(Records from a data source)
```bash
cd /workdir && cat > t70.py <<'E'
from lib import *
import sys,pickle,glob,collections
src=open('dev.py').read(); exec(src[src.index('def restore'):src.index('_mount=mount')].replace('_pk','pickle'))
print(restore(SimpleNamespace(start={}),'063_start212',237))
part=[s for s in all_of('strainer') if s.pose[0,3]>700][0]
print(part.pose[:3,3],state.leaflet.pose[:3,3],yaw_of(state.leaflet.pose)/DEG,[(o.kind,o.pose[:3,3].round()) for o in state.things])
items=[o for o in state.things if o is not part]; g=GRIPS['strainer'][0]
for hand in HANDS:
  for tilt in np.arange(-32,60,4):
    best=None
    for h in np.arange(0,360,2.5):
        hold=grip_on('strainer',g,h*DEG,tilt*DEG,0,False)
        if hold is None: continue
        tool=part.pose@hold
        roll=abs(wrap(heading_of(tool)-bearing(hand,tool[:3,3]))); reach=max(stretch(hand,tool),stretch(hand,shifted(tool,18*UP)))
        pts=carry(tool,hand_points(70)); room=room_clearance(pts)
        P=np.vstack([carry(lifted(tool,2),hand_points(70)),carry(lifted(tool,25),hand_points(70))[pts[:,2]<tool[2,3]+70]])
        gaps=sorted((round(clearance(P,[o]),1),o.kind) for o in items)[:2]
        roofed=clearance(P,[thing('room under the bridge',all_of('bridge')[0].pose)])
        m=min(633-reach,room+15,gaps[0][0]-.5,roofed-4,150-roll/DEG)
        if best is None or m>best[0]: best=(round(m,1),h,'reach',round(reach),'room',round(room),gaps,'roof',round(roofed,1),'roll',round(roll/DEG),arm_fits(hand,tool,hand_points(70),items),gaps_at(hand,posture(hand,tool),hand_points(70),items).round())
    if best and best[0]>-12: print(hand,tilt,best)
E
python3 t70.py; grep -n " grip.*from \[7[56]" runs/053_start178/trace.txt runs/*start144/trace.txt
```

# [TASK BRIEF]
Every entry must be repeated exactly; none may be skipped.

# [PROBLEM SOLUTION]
```bash
cd /workdir && cat > t70.py <<'E'
from lib import *
import sys,pickle,glob,collections
src=open('dev.py').read(); exec(src[src.index('def restore'):src.index('_mount=mount')].replace('_pk','pickle'))
print(restore(SimpleNamespace(start={}),'063_start212',237))
part=[s for s in all_of('strainer') if s.pose[0,3]>700][0]
print(part.pose[:3,3],state.leaflet.pose[:3,3],yaw_of(state.leaflet.pose)/DEG,[(o.kind,o.pose[:3,3].round()) for o in state.things])
items=[o for o in state.things if o is not part]; g=GRIPS['strainer'][0]
for hand in HANDS:
  for tilt in np.arange(-32,60,4):
    best=None
    for h in np.arange(0,360,2.5):
        hold=grip_on('strainer',g,h*DEG,tilt*DEG,0,False)
        if hold is None: continue
        tool=part.pose@hold
        roll=abs(wrap(heading_of(tool)-bearing(hand,tool[:3,3]))); reach=max(stretch(hand,tool),stretch(hand,shifted(tool,18*UP)))
        pts=carry(tool,hand_points(70)); room=room_clearance(pts)
        P=np.vstack([carry(lifted(tool,2),hand_points(70)),carry(lifted(tool,25),hand_points(70))[pts[:,2]<tool[2,3]+70]])
        gaps=sorted((round(clearance(P,[o]),1),o.kind) for o in items)[:2]
        roofed=clearance(P,[thing('room under the bridge',all_of('bridge')[0].pose)])
        m=min(633-reach,room+15,gaps[0][0]-.5,roofed-4,150-roll/DEG)
        if best is None or m>best[0]: best=(round(m,1),h,'reach',round(reach),'room',round(room),gaps,'roof',round(roofed,1),'roll',round(roll/DEG),arm_fits(hand,tool,hand_points(70),items),gaps_at(hand,posture(hand,tool),hand_points(70),items).round())
    if best and best[0]>-12: print(hand,tilt,best)
E
python3 t70.py; grep -n " grip.*from \[7[56]" runs/053_start178/trace.txt runs/*start144/trace.txt
```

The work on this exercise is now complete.